Commando Duck (1944) focuses on cementing anti-Japanese stereotypes while using the character of Donald Duck. The film begins with Donald parachuting into a remote jungle environment with the aim of destroying a Japanese airfield. After landing, he goes down a river on a small raft but is spotted by Japanese soldiers from the Imperial Japanese Army and they start firing at him. They are also shown firing the first shot at Donald’s back perhaps hinting at their cowardice. They are disguised as rocks and trees but still have racist Japanese features of big teeth and slanted eyes. However, Donald doesn’t realise that the soldiers are firing at him and he carries on down the river. After a while he gets stuck under a waterfall and his boat starts filling with water. Donald sees the Japanese airfield below when he is near the edge of the cliff and because it is so full of water it explodes sending all of the water onto the airfield.

== Anti-Japanese propaganda ==
The American Government carried out an intensive effort to mould the content of films made during the war. Officials of the Office of War Information (OWI), the propaganda agency, were constantly updating and releasing manuals telling all animation studios how they could help in the war effort and reviewed screenplays of every major studio. American propaganda portrayed the Japanese as the worst kind of enemies during the war. The temptation to use racial terms to describe the Japanese in these films was overwhelming as the US already had a history of anti-Japanese prejudice that was based on Japanese samurai traditions. This portrayed them as fanatic and ruthless with a desire for overseas conquest without seeing the consequences and this was reinforced when the Japanese attacked Pearl Harbor in 1941 and many studios’ first impulse was to capitalize on the theme of treachery and brutality. Propaganda was used with considerable effectiveness because the outcome of the attack was enormous and couldn’t be easily forgotten.

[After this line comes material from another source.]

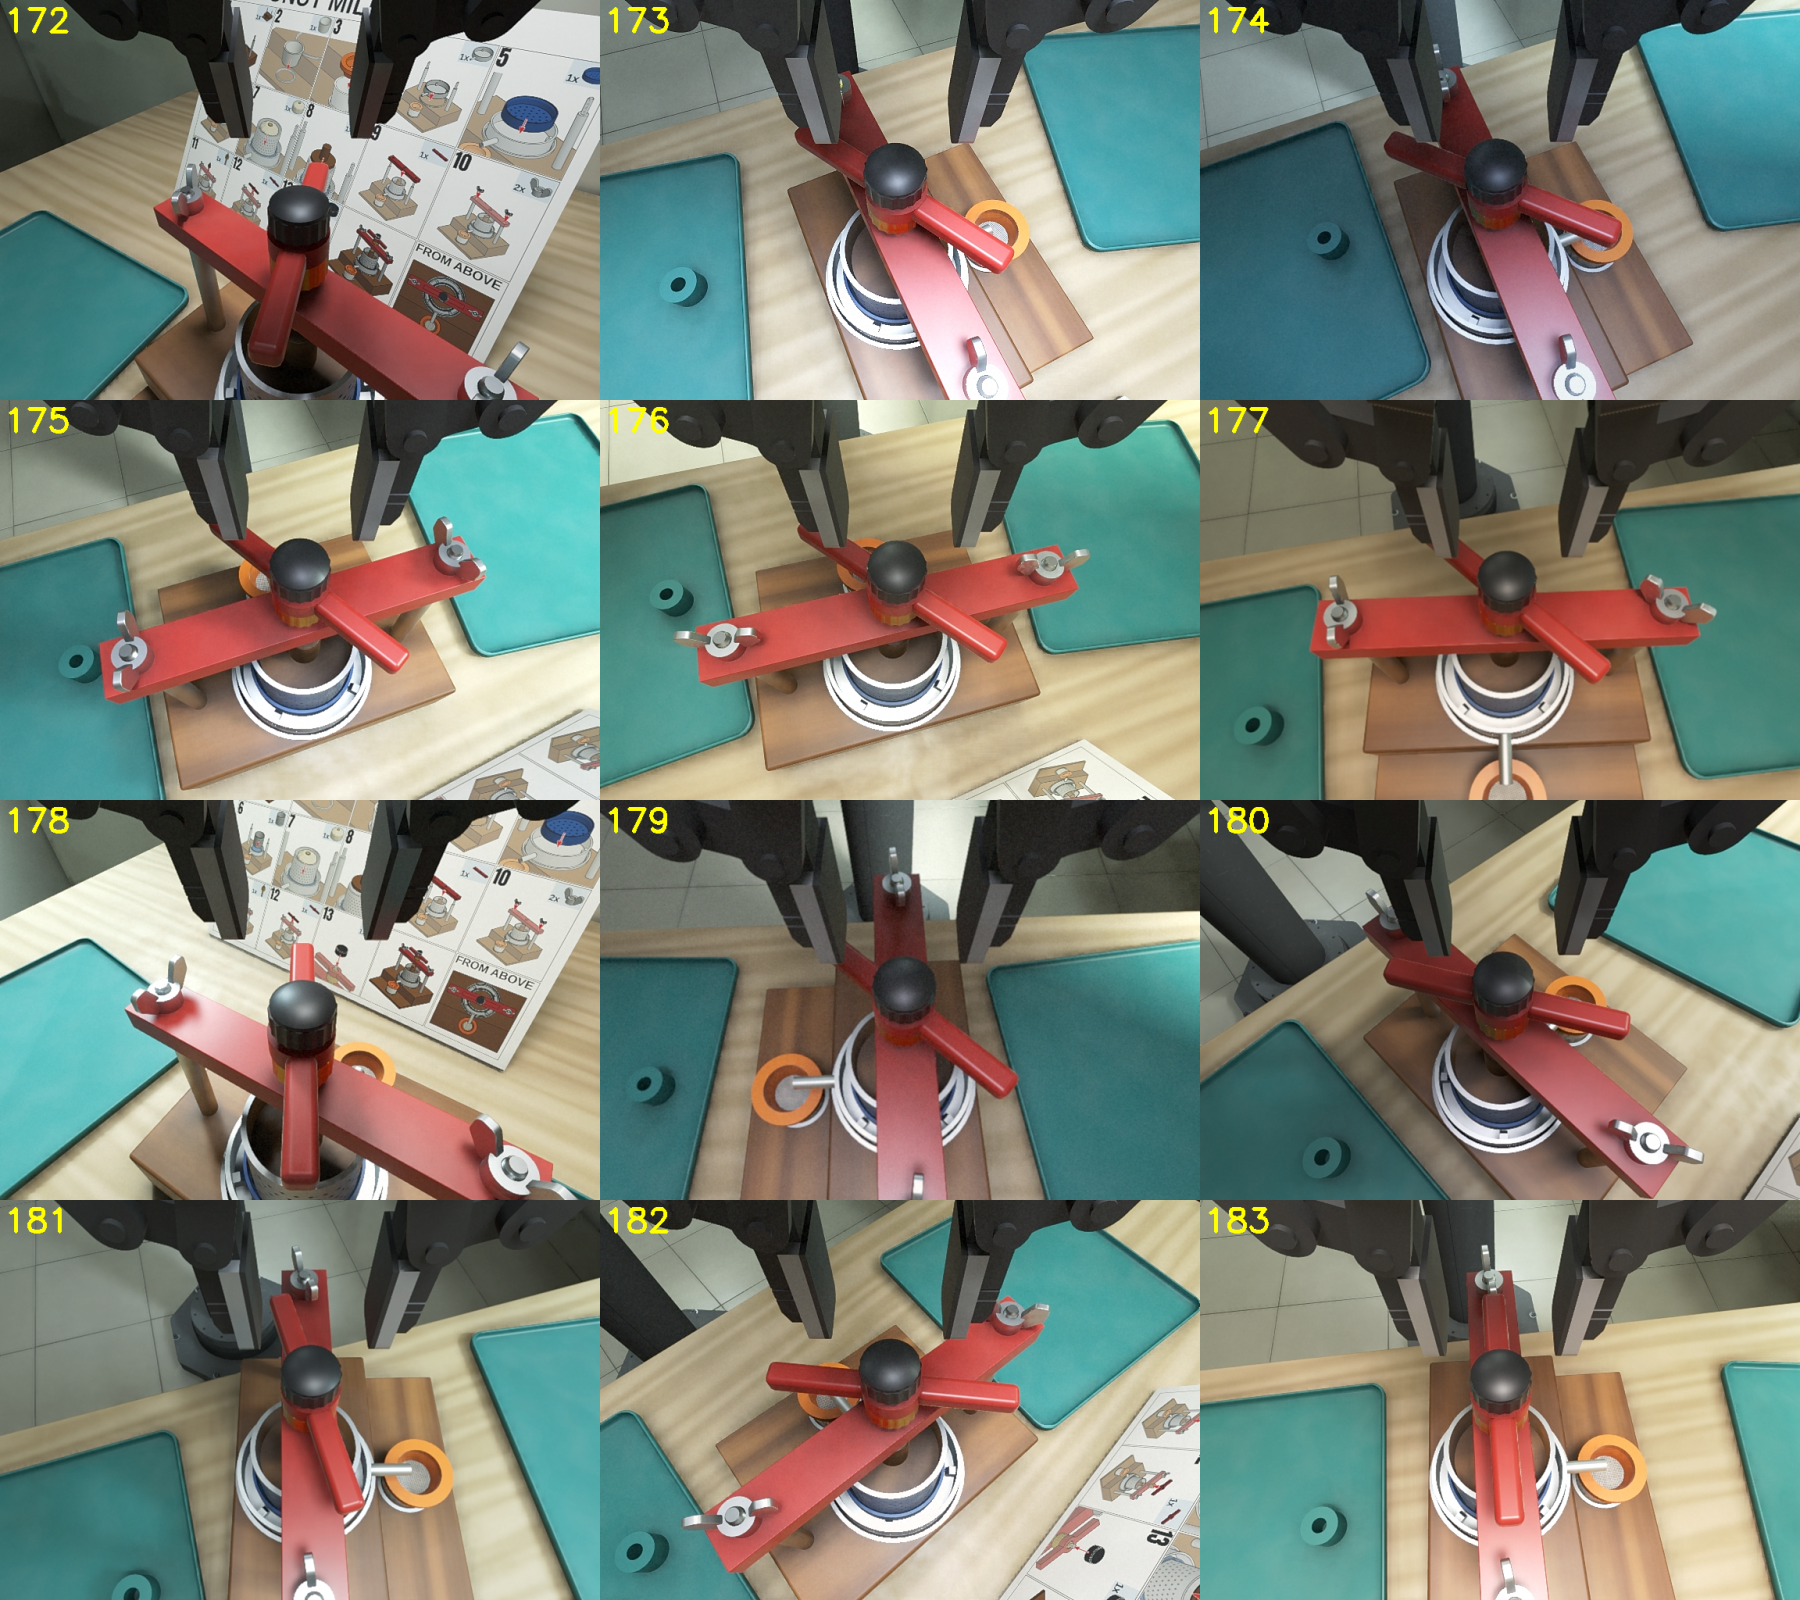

Cartoons with Japanese stereotypes made little effort to develop a Japanese character or explain what Japan hoped to accomplish from the war, they remained nameless. The Japanese enemies were freakish stereotypes but were more often showcased as idiots rather than actual threats, this may have been done to dehumanize them as this would make it easier for the American people to hate and kill them. When the Bureau of Motion Pictures heard of these portrayals of the Japanese they were not pleased and decided to get all studios to shift from the theme of racism to one of fascism. Of course, however, the US Government issued statements that the enemy was not the German, Italian or Japanese themselves but it was their leadership that America should despise. This went unnoticed as even Japanese Americans were being rounded up and put into internment camps in Washington, Oregon and California as it was thought they could join the enemy at any time, or commit acts of sabotage or espionage. An article in Time magazine even suggested how the American people could tell the difference between Asian people saying ‘the Japanese walk stiffly erect, hard heeled’ while the Chinese were more relaxed and had an ‘easy gait’. These factors reinforced the idea that the Japanese were a unified mass even if some of them lived in America. By 1944, a poll suggested that 13% of Americans wanted to kill all the Japanese population and by 1945, 22% were disappointed that more atomic bombs were not used on the Japanese after Hiroshima and Nagasaki. This shows that years of anti-Japanese propaganda and racial prejudices was starting to have an effect on the American population.